Según explicaron mandos de la investigación este individuo, que vivía habitualmente en la casa de sus padres frente a la vivienda que alquiló la joven, se encuentra en paradero desconocido. No obstante, insistieron que no hay indicios, al menos por el momento, para poder relacionarle con la desaparición de Luelmo.

Lo infructuoso de la búsqueda a pesar de la envergadura del operativo abona la tesis de la «desaparición forzada», ya que las más de 300 personas (guardias civiles, agentes forestales, miembros de Protección Civil y voluntarios) que participan en el despliegue ya han batido en una radio de más de diez kilómetros los alrededores de El Campillo. Se trata de la distancia –según las estimaciones de los agentes- que la joven podría haberse alejado del núcleo urbano practicando running cuando abandonó su casa pasadas las 16:00 horas del miércoles, momento en el que habló por teléfono por última vez con su novio.

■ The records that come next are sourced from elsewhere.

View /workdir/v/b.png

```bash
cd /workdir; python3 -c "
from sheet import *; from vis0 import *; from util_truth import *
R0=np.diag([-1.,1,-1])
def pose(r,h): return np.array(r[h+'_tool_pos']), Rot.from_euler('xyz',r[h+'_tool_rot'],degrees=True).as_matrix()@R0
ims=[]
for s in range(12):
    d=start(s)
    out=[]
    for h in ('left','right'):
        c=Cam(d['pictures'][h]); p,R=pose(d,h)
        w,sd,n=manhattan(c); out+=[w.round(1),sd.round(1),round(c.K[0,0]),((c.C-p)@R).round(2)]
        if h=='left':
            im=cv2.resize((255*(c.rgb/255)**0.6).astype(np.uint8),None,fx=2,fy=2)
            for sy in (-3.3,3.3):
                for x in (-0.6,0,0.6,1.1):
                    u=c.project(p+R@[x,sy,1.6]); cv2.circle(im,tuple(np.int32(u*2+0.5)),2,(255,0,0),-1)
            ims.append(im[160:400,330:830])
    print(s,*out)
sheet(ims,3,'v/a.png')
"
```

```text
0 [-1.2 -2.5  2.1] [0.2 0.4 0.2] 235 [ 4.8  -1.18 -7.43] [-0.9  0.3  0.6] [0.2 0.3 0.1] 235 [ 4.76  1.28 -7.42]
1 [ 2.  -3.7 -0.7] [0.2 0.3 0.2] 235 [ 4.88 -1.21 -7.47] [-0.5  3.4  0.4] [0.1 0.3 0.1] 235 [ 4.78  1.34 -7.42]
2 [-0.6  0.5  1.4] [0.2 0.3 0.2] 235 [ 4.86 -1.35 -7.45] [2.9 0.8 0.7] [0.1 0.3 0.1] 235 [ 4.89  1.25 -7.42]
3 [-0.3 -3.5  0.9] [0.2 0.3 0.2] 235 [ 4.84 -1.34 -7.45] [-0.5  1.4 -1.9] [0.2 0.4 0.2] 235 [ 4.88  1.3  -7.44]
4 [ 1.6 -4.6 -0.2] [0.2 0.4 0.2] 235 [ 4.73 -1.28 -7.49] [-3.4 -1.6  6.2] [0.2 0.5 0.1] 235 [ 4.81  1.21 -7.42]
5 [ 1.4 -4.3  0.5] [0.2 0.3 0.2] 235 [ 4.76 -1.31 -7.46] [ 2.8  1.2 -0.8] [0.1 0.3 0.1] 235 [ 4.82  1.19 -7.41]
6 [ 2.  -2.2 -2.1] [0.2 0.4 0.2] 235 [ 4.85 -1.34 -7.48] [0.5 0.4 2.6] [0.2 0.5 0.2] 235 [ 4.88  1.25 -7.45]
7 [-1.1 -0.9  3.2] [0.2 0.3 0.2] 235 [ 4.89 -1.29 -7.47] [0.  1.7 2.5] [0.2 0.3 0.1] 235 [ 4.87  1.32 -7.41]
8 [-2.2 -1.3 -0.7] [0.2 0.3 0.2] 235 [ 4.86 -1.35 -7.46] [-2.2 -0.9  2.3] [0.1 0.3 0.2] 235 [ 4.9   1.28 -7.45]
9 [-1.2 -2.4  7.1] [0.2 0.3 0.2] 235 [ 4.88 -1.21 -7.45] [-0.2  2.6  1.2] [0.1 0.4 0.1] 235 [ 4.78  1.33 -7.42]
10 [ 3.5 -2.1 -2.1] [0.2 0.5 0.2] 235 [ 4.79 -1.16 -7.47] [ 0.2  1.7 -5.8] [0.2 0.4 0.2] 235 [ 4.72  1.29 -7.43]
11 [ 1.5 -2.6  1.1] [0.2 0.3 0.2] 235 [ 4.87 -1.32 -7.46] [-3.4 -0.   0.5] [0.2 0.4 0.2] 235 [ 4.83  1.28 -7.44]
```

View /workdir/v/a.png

La última señal emitida de su móvil, sobre las 20:00 horas, fue detectada por una antena ubicada a nueve kilómetros al norte del pueblo, cuando una de las aplicaciones de su aparato, probablemente el Whatsapp, emitió por última vez. No obstante, el hecho de que se trate de una zona rural, como pocas antenas y en una zona bastante montañosa, ha dificultado a los especialistas determinar el lugar exacto en el que se encontraba el teléfono en esa última conexión. El domingo, la búsqueda se centró en el pantano de Campofrío, muy cerca de la antena que dio por última vez cobertura a su móvil. Efectivos del Grupo Especial de Actividades Subacuáticas (GEAS) de la Guardia Civil rastrearon, sin éxito, el embalse.